There were no reported serious accidents or injuries during the shooting of Miller’s new feature, Furiosa: A Mad Max Saga (premiering in Cannes this week) – a remarkable feat, given the film’s frantic, stunts-heavy ethos. After all, Miller likes his action scenes to be as realistic as possible. He’ll hire Cirque du Soleil gymnasts to perform gravity-defying stunts rather than try to trick the audiences with visual effects. Like its predecessors, the new movie is awash with blood, carnage, mayhem, decapitations and disembowelling.

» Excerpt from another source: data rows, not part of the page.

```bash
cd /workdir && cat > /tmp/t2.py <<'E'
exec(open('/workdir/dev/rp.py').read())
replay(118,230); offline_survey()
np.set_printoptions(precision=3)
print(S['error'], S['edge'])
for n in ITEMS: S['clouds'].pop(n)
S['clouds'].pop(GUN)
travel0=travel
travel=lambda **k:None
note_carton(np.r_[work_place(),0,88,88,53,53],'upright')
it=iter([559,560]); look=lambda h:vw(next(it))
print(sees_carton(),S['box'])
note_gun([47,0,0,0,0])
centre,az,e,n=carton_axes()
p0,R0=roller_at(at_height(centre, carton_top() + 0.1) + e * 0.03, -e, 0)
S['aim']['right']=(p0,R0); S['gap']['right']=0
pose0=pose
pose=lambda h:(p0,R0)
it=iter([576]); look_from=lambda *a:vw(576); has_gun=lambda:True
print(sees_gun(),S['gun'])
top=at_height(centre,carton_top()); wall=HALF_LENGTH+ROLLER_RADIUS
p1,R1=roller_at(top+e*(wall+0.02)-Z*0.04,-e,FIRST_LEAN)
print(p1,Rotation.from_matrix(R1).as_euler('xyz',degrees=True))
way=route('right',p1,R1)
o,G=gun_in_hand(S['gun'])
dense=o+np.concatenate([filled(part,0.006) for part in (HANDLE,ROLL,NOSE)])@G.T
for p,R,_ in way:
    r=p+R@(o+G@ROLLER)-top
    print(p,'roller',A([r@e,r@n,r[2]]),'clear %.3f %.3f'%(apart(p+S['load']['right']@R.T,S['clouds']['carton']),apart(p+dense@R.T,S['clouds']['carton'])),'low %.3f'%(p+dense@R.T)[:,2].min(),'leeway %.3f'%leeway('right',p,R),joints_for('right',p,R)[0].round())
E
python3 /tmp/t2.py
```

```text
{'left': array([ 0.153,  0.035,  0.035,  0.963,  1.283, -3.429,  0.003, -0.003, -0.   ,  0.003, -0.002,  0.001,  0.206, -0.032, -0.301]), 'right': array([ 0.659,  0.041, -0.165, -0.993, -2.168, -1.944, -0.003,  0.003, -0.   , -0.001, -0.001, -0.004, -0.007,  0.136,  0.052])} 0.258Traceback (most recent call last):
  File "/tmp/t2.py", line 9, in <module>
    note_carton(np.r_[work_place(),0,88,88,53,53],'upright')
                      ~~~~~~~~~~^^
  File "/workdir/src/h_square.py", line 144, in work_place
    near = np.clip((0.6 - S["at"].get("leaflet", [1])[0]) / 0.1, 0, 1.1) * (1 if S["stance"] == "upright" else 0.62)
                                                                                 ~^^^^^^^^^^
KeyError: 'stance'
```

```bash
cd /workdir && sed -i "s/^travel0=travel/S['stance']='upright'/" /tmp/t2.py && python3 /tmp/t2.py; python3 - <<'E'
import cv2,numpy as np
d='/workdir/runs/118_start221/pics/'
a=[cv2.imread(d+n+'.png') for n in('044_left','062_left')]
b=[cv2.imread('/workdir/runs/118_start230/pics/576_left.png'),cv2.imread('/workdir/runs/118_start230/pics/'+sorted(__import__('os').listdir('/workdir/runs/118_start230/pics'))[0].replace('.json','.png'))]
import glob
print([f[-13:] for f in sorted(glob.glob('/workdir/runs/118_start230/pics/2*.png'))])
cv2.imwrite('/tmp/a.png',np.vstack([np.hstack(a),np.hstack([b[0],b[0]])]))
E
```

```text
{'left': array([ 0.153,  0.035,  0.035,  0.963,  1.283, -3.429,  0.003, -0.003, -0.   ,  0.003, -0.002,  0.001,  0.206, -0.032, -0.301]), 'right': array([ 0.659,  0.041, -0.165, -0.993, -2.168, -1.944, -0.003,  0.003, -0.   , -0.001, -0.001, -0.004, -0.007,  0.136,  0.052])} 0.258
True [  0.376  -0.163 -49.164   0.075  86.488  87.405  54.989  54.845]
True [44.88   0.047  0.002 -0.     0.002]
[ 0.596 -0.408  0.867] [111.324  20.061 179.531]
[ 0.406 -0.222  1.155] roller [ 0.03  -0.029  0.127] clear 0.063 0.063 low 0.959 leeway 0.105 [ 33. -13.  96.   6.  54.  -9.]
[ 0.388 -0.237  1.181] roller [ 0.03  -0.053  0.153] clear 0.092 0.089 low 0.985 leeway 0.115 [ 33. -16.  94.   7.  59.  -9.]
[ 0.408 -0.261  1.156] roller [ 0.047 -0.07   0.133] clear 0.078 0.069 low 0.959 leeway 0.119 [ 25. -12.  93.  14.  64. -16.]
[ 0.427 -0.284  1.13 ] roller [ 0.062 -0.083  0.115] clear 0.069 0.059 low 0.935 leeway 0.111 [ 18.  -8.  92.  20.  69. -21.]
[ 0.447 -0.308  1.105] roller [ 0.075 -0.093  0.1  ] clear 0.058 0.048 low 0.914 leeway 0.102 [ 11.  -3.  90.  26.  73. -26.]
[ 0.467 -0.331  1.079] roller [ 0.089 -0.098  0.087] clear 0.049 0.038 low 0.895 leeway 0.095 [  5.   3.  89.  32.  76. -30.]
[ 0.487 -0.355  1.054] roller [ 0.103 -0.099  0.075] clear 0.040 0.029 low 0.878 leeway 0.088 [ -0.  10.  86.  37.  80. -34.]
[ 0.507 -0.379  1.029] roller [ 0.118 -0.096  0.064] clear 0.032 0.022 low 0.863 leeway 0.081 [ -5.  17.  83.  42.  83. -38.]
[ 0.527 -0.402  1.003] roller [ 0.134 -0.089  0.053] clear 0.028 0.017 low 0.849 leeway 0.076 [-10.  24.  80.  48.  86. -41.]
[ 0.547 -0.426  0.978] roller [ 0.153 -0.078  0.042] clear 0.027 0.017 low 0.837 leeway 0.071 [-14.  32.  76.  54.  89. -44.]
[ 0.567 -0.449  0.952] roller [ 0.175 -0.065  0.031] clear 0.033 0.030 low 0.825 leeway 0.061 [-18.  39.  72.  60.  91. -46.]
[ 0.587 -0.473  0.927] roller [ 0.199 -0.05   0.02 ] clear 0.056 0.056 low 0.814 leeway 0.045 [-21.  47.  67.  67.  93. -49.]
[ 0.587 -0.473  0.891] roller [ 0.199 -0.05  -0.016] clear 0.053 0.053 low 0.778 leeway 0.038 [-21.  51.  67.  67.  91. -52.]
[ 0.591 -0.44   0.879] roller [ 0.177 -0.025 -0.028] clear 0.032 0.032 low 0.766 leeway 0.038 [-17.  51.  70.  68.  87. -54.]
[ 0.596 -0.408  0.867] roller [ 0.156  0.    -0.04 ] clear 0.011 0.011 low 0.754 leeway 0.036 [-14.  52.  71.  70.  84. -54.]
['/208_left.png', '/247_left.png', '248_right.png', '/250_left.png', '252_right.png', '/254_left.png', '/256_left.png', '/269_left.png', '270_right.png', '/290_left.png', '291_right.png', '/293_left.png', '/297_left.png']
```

In one extraordinary 15-minute sequence that took a reported 78 days to film, Tom Burke as the legendary “rig driver” Praetorian Jack is shown behind the wheel of a huge oil juggernaut driving at breakneck speed down the desert road. The vehicle is being pursued by assailants on all sides, some of them paragliding high above it, others on motorbikes or in trucks. Furiosa herself (Anya Taylor-Joy) is clinging to the undercarriage, trying to stop the vehicle from blowing up. It’s like a hyper-charged version of a stagecoach chase in an old western. Such high jinks are what audiences have come to expect from a Max Max movie – but are only a part of what has turned the series into such a phenomenon.
“First and foremost, he [Miller] is very, very intelligent,” Iain Smith, executive producer of the 2015 franchise instalment Fury Road, tells me. “He’s a man of enormous focus and passion to make a small idea grow and become a big thing. The Mad Max series is a great example of that.”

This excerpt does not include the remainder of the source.